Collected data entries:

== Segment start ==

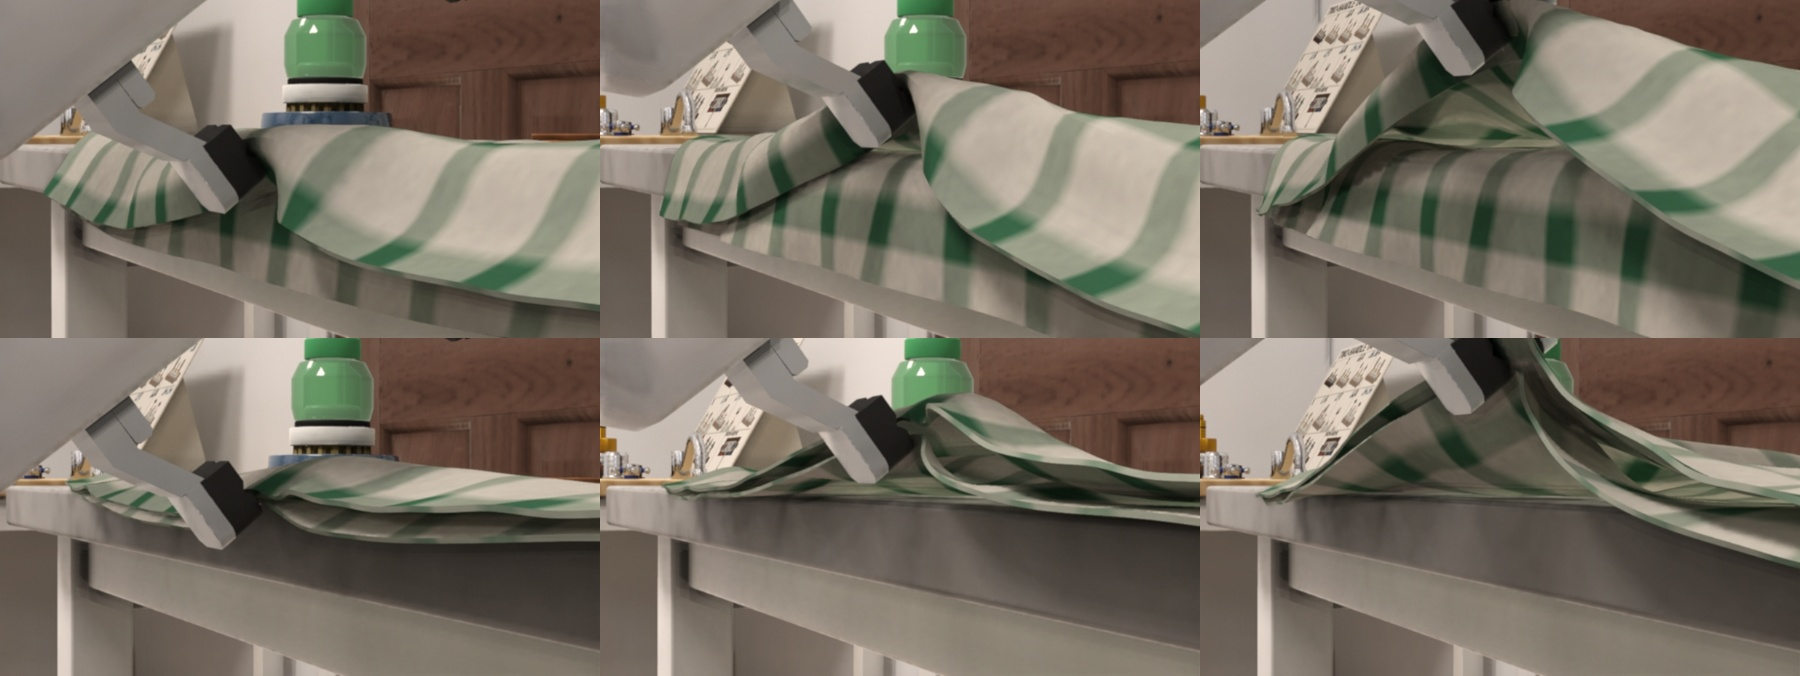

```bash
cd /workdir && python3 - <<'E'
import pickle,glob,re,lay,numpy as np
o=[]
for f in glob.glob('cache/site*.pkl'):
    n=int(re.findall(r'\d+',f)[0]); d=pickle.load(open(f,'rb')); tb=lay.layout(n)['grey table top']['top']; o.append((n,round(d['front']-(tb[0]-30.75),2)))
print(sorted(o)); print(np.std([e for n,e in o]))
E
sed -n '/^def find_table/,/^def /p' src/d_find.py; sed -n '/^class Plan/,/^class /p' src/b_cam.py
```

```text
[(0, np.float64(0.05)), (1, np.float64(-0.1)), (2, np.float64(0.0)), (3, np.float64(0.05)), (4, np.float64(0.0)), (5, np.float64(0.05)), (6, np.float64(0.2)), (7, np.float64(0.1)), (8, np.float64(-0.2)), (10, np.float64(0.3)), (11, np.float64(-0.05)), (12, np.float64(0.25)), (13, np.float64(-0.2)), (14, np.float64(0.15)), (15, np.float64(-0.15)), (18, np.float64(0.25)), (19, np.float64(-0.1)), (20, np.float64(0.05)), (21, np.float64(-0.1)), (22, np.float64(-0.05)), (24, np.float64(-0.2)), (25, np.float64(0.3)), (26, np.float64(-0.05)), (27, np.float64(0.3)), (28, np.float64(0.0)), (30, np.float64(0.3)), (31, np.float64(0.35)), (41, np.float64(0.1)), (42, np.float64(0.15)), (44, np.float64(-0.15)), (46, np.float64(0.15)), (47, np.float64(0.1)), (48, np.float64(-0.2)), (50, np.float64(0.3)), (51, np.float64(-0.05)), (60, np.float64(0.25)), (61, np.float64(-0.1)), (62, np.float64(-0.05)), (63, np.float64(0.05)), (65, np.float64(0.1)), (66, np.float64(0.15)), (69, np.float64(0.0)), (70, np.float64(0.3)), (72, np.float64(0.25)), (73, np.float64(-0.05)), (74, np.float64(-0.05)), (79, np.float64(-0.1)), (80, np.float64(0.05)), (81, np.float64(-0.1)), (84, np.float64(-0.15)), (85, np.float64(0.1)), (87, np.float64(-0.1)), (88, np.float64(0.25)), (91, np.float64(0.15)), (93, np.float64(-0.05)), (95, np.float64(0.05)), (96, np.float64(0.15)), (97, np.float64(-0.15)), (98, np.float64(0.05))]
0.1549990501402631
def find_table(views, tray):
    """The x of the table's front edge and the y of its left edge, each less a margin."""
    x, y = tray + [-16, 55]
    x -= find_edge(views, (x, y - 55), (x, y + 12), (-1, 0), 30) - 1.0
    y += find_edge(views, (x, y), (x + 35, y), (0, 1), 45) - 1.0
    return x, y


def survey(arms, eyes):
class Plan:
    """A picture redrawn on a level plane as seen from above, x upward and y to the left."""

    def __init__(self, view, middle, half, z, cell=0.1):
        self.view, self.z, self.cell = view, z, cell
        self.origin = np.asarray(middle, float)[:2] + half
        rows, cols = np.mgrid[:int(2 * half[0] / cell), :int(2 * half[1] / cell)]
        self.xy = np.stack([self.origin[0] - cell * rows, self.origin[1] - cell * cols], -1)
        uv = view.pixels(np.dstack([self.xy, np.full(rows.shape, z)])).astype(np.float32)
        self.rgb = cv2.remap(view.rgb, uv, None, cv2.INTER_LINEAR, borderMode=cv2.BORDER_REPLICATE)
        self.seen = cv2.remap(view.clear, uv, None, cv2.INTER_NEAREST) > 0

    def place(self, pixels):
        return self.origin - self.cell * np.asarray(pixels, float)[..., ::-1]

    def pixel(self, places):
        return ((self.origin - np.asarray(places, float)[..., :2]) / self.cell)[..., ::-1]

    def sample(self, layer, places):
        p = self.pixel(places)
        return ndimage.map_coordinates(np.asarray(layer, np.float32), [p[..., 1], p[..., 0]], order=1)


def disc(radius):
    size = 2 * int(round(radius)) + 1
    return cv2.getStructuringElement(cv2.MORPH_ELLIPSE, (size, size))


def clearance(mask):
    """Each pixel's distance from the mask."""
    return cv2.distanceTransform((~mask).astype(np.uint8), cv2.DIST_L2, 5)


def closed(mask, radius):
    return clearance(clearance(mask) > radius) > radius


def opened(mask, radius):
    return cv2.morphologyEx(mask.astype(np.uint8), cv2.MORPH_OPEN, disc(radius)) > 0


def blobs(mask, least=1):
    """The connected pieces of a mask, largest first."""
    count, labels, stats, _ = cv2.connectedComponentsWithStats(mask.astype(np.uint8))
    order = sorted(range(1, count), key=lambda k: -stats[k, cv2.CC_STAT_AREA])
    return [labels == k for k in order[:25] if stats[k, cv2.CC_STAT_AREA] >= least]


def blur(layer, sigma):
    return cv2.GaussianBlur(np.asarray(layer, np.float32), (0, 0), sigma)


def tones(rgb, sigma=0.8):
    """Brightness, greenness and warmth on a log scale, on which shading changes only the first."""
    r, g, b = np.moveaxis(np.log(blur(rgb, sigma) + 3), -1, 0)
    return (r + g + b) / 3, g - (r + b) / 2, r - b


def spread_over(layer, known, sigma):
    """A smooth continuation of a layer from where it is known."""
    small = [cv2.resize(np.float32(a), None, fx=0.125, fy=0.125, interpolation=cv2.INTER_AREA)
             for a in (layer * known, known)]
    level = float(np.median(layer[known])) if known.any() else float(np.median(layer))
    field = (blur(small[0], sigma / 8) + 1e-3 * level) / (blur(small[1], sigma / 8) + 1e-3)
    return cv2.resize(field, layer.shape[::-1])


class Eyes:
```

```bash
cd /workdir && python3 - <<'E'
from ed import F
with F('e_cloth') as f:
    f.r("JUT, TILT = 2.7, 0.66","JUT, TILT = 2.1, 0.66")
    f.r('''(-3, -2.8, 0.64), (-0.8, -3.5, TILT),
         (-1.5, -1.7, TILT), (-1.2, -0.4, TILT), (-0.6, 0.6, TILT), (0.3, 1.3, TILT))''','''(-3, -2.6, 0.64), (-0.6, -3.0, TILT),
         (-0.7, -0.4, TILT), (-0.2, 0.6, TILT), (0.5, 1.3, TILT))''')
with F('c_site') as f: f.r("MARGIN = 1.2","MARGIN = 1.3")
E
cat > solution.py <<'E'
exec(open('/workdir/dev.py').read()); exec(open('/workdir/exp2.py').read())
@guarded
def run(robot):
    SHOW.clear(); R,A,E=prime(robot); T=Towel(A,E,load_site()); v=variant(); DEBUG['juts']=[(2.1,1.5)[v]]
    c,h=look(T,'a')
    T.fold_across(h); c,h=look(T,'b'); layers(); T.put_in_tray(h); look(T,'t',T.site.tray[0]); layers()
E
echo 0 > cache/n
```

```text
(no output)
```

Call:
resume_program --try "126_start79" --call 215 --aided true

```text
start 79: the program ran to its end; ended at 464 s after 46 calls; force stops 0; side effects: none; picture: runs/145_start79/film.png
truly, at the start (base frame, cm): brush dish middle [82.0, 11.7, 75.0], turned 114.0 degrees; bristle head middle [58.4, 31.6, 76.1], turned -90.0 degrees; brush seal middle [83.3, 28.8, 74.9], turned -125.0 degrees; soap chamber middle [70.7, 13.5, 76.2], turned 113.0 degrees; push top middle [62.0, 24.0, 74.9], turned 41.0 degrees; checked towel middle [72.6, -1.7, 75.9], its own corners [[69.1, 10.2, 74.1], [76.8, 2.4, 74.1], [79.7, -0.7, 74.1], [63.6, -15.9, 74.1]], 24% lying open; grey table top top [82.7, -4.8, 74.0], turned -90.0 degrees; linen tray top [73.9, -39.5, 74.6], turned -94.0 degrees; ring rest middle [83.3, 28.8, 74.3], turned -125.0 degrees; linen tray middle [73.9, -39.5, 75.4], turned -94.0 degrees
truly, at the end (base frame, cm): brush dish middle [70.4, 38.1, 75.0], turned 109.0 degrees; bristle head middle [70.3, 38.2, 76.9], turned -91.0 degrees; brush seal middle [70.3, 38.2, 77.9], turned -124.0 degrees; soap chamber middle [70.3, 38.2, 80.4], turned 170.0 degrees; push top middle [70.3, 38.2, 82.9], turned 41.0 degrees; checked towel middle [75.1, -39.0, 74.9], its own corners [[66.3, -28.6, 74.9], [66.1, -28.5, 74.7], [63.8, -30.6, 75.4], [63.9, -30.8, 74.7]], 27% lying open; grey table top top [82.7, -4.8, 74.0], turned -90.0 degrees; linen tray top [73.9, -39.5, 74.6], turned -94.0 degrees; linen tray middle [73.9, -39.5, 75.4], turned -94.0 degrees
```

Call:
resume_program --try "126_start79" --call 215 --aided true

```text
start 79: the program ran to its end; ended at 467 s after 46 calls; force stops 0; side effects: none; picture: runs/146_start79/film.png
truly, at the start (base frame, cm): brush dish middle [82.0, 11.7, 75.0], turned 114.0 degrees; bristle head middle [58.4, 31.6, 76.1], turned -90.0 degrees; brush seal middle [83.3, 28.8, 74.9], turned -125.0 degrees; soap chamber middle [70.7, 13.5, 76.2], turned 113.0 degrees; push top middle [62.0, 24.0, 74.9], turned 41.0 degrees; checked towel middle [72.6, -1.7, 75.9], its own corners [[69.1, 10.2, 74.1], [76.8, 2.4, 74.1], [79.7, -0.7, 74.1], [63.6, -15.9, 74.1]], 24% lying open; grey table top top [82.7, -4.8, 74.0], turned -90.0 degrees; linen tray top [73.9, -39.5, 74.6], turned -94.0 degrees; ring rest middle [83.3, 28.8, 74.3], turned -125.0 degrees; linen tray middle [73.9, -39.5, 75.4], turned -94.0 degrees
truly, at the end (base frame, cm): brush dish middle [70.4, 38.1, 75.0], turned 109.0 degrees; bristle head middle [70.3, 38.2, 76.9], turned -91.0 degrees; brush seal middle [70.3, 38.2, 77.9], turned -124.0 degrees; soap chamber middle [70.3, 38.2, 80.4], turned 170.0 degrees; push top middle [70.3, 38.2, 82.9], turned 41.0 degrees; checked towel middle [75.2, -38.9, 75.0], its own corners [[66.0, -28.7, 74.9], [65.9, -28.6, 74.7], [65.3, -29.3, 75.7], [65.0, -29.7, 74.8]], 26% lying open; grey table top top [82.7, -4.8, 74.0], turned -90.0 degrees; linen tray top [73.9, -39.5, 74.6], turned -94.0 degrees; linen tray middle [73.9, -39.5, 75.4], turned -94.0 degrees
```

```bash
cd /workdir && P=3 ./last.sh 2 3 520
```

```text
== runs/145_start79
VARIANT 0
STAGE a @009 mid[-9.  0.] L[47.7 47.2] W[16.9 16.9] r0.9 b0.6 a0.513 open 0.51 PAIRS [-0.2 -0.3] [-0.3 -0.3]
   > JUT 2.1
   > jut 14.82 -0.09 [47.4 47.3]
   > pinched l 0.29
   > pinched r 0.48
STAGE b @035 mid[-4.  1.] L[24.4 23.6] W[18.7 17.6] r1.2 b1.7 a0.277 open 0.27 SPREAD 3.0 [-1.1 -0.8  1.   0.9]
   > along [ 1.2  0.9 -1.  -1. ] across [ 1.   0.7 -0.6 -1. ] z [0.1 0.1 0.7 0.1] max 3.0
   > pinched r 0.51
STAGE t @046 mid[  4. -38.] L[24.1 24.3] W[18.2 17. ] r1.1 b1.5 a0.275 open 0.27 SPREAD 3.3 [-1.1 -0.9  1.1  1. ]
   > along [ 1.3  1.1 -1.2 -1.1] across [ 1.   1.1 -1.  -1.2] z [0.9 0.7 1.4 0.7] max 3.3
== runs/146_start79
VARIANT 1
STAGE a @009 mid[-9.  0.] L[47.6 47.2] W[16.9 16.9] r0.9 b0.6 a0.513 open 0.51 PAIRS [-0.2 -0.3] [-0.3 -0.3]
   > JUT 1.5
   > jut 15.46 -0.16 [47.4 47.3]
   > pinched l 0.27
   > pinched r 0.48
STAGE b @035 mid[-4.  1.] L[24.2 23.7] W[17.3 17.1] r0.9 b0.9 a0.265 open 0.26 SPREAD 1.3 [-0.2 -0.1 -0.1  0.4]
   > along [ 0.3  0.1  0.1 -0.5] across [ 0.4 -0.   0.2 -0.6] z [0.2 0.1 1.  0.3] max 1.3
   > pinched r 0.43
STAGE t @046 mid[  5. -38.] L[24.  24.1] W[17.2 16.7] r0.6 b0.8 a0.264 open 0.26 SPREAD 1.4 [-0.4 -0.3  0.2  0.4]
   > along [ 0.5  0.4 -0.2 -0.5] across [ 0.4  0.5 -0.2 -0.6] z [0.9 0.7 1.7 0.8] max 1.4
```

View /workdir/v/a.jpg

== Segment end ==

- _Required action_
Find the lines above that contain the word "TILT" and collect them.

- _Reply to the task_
    f.r("JUT, TILT = 2.7, 0.66","JUT, TILT = 2.1, 0.66")
    f.r('''(-3, -2.8, 0.64), (-0.8, -3.5, TILT),
         (-1.5, -1.7, TILT), (-1.2, -0.4, TILT), (-0.6, 0.6, TILT), (0.3, 1.3, TILT))''','''(-3, -2.6, 0.64), (-0.6, -3.0, TILT),
         (-0.7, -0.4, TILT), (-0.2, 0.6, TILT), (0.5, 1.3, TILT))''')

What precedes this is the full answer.